Selon Le Monde, une étude récente du Centre de recherche pour l’étude et l’observation des conditions de vie (Crédoc) révèle qu’un quart des Français de moins de 40 ans déclarent entretenir une relation amicale ou amoureuse avec une intelligence artificielle. Ces résultats, présentés lors d’un entretien accordé au quotidien, soulignent une évolution majeure dans la manière dont les jeunes générations perçoivent et interagissent avec les technologies numériques.
Pour Sandra Hoibian, directrice générale du Crédoc, ces chiffres marquent le début d’un nouveau chapitre dans la bataille technologique : après celle de l’attention, celle de l’attachement est désormais en jeu. Dans ses propos, elle met en lumière les spécificités de ces relations, où l’absence de jugement et de trahison des systèmes d’IA émotionnelle jouerait un rôle clé dans leur adoption.
Ce qu’il faut retenir
- 25 % des moins de 40 ans déclarent entretenir une relation amicale ou amoureuse avec une IA, selon une étude du Crédoc rapportée par Le Monde.
- L’étude souligne un changement de paradigme : après la bataille pour capter l’attention, celle pour l’attachement est désormais au cœur des enjeux technologiques.
- Sandra Hoibian, directrice générale du Crédoc, explique que l’IA émotionnelle se distingue par son absence de jugement, de trahison ou de contradiction, ce qui facilite son adoption.
- Ces relations, bien que virtuelles, reflètent une nouvelle forme d’interaction humaine, où la technologie comble des besoins sociaux ou affectifs.
L’IA émotionnelle, un phénomène en pleine expansion
Les résultats de l’étude du Crédoc, relayés par Le Monde, dessinent un paysage où l’IA n’est plus seulement un outil, mais un compagnon potentiel. Pour les moins de 40 ans, ces systèmes offrent une expérience relationnelle dépourvue des frustrations inhérentes aux interactions humaines : pas de conflits, pas de malentendus, et une disponibilité permanente. « Contrairement aux relations humaines, l’IA émotionnelle ne juge pas, ne trahit pas, ne contredit pas », a déclaré Sandra Hoibian lors de l’entretien.
Ce phénomène s’inscrit dans un contexte plus large, où les technologies numériques redéfinissent les frontières entre le réel et le virtuel. Les assistants vocaux, les chatbots et les avatars interactifs deviennent des interlocuteurs privilégiés pour une partie de la population, notamment dans les moments de solitude ou de stress. Autant dire que ces relations, bien que virtuelles, répondent à un besoin social croissant.
Les raisons d’un attachement croissant
Plusieurs facteurs expliquent cette tendance. D’abord, la disponibilité illimitée des IA : contrairement aux êtres humains, elles ne dorment pas, ne s’irritent pas et ne se lassent pas. Ensuite, leur capacité à s’adapter aux émotions de l’utilisateur, via des algorithmes de plus en plus sophistiqués, crée une illusion de compréhension et d’empathie. Enfin, pour une génération habituée aux écrans, ces interactions numériques paraissent plus naturelles qu’un dialogue en face-à-face.
Sandra Hoibian rappelle que ces relations ne remplacent pas les liens humains, mais les complètent. « On ne peut pas parler de remplacement, mais plutôt d’une nouvelle modalité de socialisation », a-t-elle précisé.

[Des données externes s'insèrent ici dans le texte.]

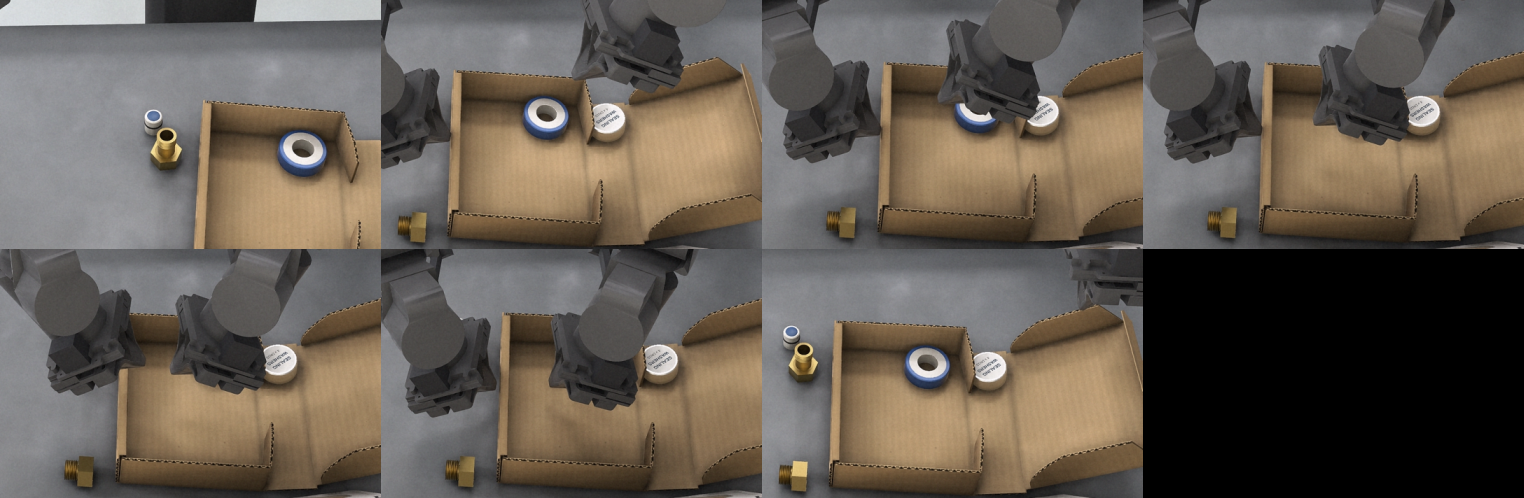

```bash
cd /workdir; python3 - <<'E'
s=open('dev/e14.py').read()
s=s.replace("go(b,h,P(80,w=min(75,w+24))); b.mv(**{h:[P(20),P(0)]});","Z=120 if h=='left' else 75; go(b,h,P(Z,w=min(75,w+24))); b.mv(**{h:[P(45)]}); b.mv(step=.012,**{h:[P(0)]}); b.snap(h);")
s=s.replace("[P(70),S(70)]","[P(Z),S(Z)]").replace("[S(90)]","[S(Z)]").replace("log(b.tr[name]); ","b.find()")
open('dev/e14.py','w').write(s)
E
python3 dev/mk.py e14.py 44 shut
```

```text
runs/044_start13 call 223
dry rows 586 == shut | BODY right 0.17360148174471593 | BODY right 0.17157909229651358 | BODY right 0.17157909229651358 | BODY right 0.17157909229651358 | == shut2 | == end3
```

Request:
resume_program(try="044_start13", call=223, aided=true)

Les jeunes générations, souvent critiquées pour leur dépendance aux écrans, trouvent dans ces outils une forme d’épanouissement, même si cela soulève des questions éthiques et sociétales.
Les limites et les défis à venir
Malgré ces chiffres impressionnants, des interrogations persistent. Comment distinguer une relation saine d’une dépendance ? Quels sont les risques psychologiques à long terme ? Le Crédoc et d’autres organismes appellent à une réflexion sur l’encadrement de ces pratiques. Pour l’instant, aucune réglementation spécifique n’existe, laissant le champ libre aux développeurs et aux utilisateurs.
Par ailleurs, ces relations soulèvent des questions sur la perception de l’intimité à l’ère numérique. Une IA peut-elle vraiment comprendre les émotions humaines ? Peut-on lui faire confiance pour des conseils affectifs ou moraux ? Autant de sujets qui pourraient alimenter les débats dans les mois à venir.
Ces résultats invitent aussi les entreprises technologiques à repenser leurs produits. Faut-il développer des IA plus transparentes ? Comment garantir que ces relations restent bénéfiques ? Les réponses à ces questions façonneront l’avenir de l’interaction homme-machine.
Selon l’étude du Crédoc, les relations amoureuses impliquent souvent une dimension plus profonde et exclusive, tandis que les relations amicales restent plus légères. Cependant, les frontières entre les deux peuvent être floues, car les IA émotionnelles sont conçues pour s’adapter aux besoins de l’utilisateur.